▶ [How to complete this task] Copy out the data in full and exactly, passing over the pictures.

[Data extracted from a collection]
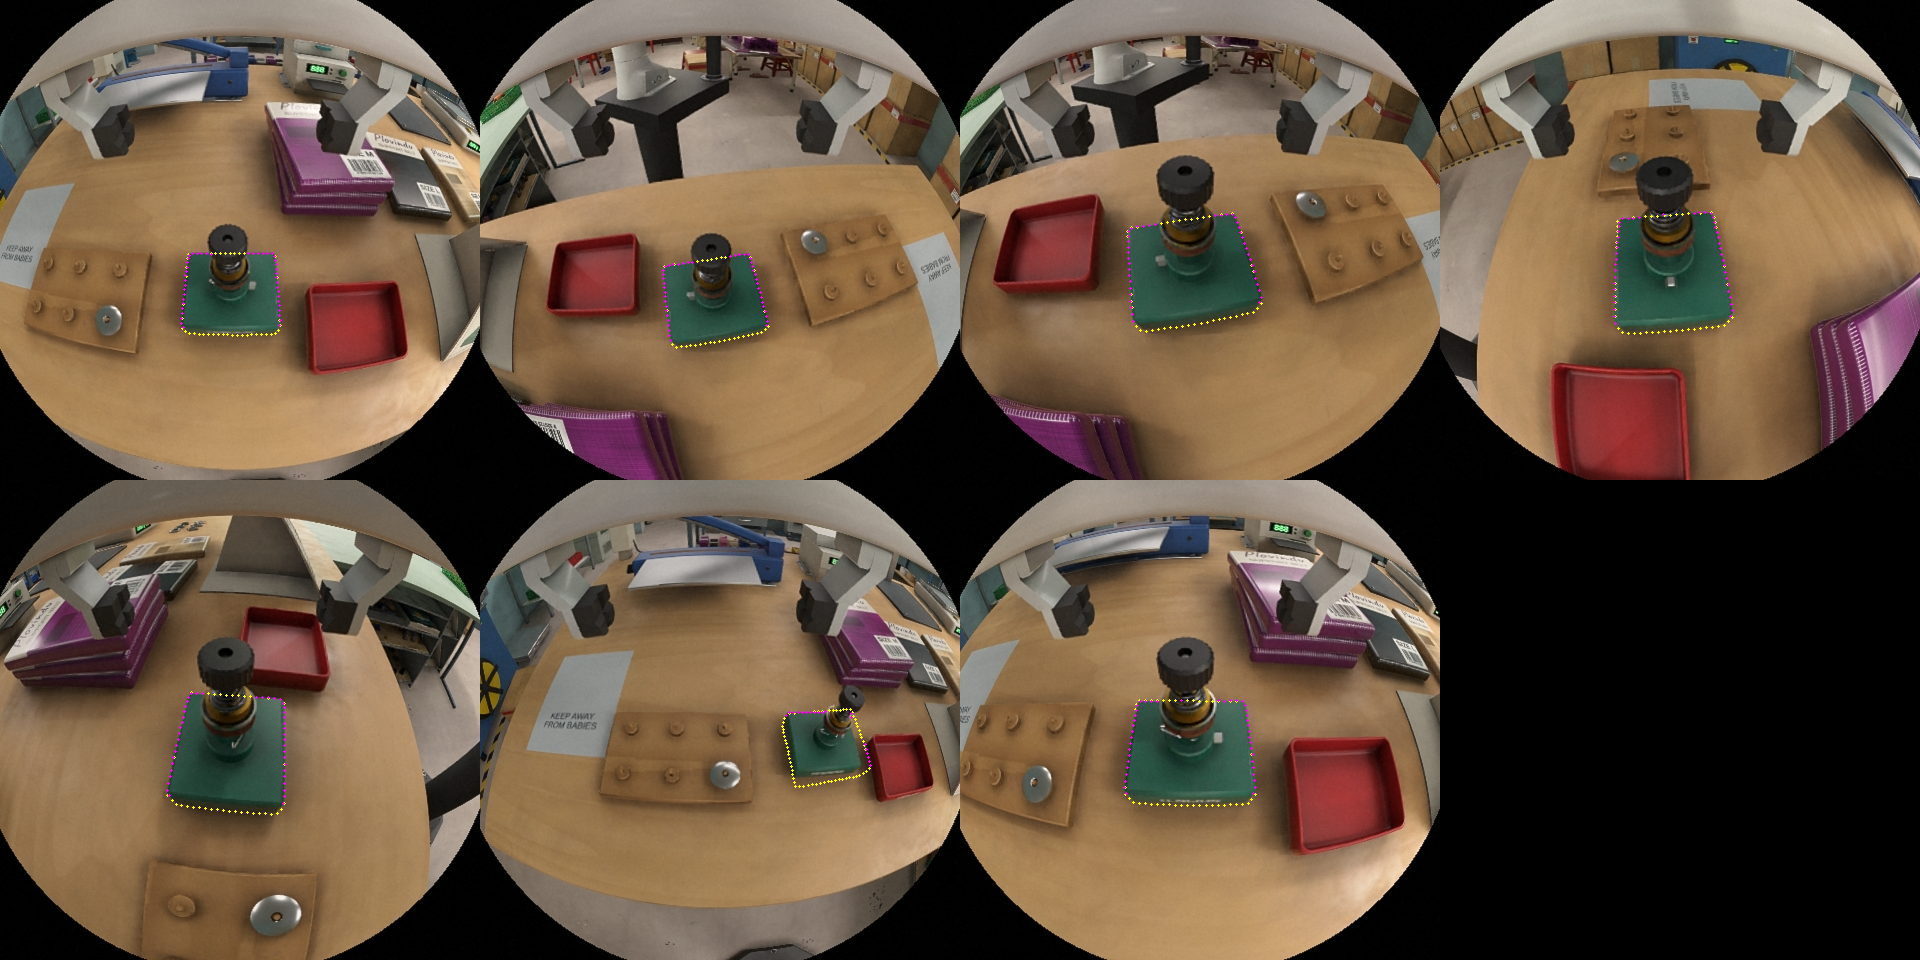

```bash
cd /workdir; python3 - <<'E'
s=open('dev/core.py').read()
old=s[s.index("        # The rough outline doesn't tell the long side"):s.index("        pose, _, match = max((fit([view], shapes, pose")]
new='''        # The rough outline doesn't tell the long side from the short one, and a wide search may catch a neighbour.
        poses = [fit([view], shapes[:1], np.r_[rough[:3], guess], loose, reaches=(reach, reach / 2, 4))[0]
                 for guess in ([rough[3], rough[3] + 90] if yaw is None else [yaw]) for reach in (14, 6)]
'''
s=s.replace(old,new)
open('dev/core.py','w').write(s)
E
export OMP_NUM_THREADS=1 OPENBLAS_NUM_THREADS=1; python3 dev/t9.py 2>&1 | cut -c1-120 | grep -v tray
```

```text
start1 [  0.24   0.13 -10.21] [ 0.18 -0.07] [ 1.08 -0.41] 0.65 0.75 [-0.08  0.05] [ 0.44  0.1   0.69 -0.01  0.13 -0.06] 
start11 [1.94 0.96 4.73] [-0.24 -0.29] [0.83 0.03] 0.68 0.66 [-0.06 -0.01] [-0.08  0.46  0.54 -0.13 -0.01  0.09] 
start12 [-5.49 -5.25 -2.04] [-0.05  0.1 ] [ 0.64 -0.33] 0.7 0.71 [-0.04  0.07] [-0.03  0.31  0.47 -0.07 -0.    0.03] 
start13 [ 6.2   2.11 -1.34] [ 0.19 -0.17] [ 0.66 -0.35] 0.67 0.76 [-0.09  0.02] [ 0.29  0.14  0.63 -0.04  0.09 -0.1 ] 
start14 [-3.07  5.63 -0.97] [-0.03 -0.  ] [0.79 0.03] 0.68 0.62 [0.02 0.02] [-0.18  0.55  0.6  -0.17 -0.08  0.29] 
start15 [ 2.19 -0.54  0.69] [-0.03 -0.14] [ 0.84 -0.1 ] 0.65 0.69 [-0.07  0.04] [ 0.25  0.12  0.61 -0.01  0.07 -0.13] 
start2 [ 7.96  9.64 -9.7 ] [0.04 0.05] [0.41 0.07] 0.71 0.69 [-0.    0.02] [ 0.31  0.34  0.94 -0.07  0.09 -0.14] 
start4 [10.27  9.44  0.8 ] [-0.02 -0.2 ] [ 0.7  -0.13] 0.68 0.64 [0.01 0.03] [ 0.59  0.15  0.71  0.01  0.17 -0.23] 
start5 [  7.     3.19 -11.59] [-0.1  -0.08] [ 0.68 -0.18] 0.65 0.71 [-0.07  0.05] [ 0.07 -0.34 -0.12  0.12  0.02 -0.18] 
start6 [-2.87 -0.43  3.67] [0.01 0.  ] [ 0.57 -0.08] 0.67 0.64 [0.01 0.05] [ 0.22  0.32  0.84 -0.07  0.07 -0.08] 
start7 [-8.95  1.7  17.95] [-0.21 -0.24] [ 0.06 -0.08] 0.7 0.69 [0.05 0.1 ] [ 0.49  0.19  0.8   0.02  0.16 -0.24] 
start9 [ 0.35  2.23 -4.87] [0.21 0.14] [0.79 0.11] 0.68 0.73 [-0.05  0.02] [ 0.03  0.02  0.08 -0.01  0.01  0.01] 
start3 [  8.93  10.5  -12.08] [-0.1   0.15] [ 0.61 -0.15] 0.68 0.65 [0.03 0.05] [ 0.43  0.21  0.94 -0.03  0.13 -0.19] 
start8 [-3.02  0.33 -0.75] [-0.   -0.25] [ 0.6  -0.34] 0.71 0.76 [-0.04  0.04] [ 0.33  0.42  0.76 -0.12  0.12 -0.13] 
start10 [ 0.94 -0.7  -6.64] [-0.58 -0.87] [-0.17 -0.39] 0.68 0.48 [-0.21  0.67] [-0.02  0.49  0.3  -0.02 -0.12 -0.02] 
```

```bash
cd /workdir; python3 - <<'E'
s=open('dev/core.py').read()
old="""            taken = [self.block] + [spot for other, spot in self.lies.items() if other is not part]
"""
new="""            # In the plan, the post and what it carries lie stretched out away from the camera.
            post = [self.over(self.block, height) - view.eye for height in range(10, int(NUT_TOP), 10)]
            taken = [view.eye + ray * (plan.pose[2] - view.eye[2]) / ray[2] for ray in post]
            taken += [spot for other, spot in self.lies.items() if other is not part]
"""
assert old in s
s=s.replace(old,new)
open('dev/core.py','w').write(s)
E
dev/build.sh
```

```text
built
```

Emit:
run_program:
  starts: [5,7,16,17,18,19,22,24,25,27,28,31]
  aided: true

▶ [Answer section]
```bash
cd /workdir; python3 - <<'E'
s=open('dev/core.py').read()
old=s[s.index("        # The rough outline doesn't tell the long side"):s.index("        pose, _, match = max((fit([view], shapes, pose")]
new='''        # The rough outline doesn't tell the long side from the short one, and a wide search may catch a neighbour.
        poses = [fit([view], shapes[:1], np.r_[rough[:3], guess], loose, reaches=(reach, reach / 2, 4))[0]
                 for guess in ([rough[3], rough[3] + 90] if yaw is None else [yaw]) for reach in (14, 6)]
'''
s=s.replace(old,new)
open('dev/core.py','w').write(s)
E
export OMP_NUM_THREADS=1 OPENBLAS_NUM_THREADS=1; python3 dev/t9.py 2>&1 | cut -c1-120 | grep -v tray
```

```text
start1 [  0.24   0.13 -10.21] [ 0.18 -0.07] [ 1.08 -0.41] 0.65 0.75 [-0.08  0.05] [ 0.44  0.1   0.69 -0.01  0.13 -0.06] 
start11 [1.94 0.96 4.73] [-0.24 -0.29] [0.83 0.03] 0.68 0.66 [-0.06 -0.01] [-0.08  0.46  0.54 -0.13 -0.01  0.09] 
start12 [-5.49 -5.25 -2.04] [-0.05  0.1 ] [ 0.64 -0.33] 0.7 0.71 [-0.04  0.07] [-0.03  0.31  0.47 -0.07 -0.    0.03] 
start13 [ 6.2   2.11 -1.34] [ 0.19 -0.17] [ 0.66 -0.35] 0.67 0.76 [-0.09  0.02] [ 0.29  0.14  0.63 -0.04  0.09 -0.1 ] 
start14 [-3.07  5.63 -0.97] [-0.03 -0.  ] [0.79 0.03] 0.68 0.62 [0.02 0.02] [-0.18  0.55  0.6  -0.17 -0.08  0.29] 
start15 [ 2.19 -0.54  0.69] [-0.03 -0.14] [ 0.84 -0.1 ] 0.65 0.69 [-0.07  0.04] [ 0.25  0.12  0.61 -0.01  0.07 -0.13] 
start2 [ 7.96  9.64 -9.7 ] [0.04 0.05] [0.41 0.07] 0.71 0.69 [-0.    0.02] [ 0.31  0.34  0.94 -0.07  0.09 -0.14] 
start4 [10.27  9.44  0.8 ] [-0.02 -0.2 ] [ 0.7  -0.13] 0.68 0.64 [0.01 0.03] [ 0.59  0.15  0.71  0.01  0.17 -0.23] 
start5 [  7.     3.19 -11.59] [-0.1  -0.08] [ 0.68 -0.18] 0.65 0.71 [-0.07  0.05] [ 0.07 -0.34 -0.12  0.12  0.02 -0.18] 
start6 [-2.87 -0.43  3.67] [0.01 0.  ] [ 0.57 -0.08] 0.67 0.64 [0.01 0.05] [ 0.22  0.32  0.84 -0.07  0.07 -0.08] 
start7 [-8.95  1.7  17.95] [-0.21 -0.24] [ 0.06 -0.08] 0.7 0.69 [0.05 0.1 ] [ 0.49  0.19  0.8   0.02  0.16 -0.24] 
start9 [ 0.35  2.23 -4.87] [0.21 0.14] [0.79 0.11] 0.68 0.73 [-0.05  0.02] [ 0.03  0.02  0.08 -0.01  0.01  0.01] 
start3 [  8.93  10.5  -12.08] [-0.1   0.15] [ 0.61 -0.15] 0.68 0.65 [0.03 0.05] [ 0.43  0.21  0.94 -0.03  0.13 -0.19] 
start8 [-3.02  0.33 -0.75] [-0.   -0.25] [ 0.6  -0.34] 0.71 0.76 [-0.04  0.04] [ 0.33  0.42  0.76 -0.12  0.12 -0.13] 
start10 [ 0.94 -0.7  -6.64] [-0.58 -0.87] [-0.17 -0.39] 0.68 0.48 [-0.21  0.67] [-0.02  0.49  0.3  -0.02 -0.12 -0.02] 
```

```bash
cd /workdir; python3 - <<'E'
s=open('dev/core.py').read()
old="""            taken = [self.block] + [spot for other, spot in self.lies.items() if other is not part]
"""
new="""            # In the plan, the post and what it carries lie stretched out away from the camera.
            post = [self.over(self.block, height) - view.eye for height in range(10, int(NUT_TOP), 10)]
            taken = [view.eye + ray * (plan.pose[2] - view.eye[2]) / ray[2] for ray in post]
            taken += [spot for other, spot in self.lies.items() if other is not part]
"""
assert old in s
s=s.replace(old,new)
open('dev/core.py','w').write(s)
E
dev/build.sh
```

```text
built
```

Emit:
run_program:
  starts: [5,7,16,17,18,19,22,24,25,27,28,31]
  aided: true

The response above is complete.